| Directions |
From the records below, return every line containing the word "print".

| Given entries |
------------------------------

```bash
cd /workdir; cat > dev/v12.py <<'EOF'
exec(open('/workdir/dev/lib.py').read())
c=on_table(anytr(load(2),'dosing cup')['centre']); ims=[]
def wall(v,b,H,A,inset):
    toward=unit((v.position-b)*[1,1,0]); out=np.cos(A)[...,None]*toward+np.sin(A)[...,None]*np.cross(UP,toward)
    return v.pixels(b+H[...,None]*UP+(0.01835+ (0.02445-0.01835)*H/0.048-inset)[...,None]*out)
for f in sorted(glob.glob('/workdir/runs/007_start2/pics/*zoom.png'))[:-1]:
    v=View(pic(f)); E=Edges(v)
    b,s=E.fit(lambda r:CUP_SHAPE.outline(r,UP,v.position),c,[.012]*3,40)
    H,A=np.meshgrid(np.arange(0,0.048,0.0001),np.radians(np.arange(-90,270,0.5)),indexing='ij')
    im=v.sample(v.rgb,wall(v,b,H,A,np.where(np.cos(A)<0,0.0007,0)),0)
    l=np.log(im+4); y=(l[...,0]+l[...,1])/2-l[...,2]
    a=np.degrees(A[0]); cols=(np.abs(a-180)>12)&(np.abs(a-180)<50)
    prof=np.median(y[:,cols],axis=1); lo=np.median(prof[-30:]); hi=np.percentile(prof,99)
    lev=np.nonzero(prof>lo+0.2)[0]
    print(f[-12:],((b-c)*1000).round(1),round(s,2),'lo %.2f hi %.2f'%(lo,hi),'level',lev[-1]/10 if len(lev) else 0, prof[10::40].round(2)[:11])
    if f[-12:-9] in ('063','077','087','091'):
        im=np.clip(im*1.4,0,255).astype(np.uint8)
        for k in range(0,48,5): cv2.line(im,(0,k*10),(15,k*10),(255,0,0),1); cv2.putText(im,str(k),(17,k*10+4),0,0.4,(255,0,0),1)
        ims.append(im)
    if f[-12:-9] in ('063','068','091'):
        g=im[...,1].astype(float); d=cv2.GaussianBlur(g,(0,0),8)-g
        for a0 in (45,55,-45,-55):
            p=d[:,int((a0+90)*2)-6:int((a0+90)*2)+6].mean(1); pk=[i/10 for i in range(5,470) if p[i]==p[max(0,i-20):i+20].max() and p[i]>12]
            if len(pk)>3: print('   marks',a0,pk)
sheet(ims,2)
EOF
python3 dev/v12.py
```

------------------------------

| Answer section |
    print(f[-12:],((b-c)*1000).round(1),round(s,2),'lo %.2f hi %.2f'%(lo,hi),'level',lev[-1]/10 if len(lev) else 0, prof[10::40].round(2)[:11])
            if len(pk)>3: print('   marks',a0,pk)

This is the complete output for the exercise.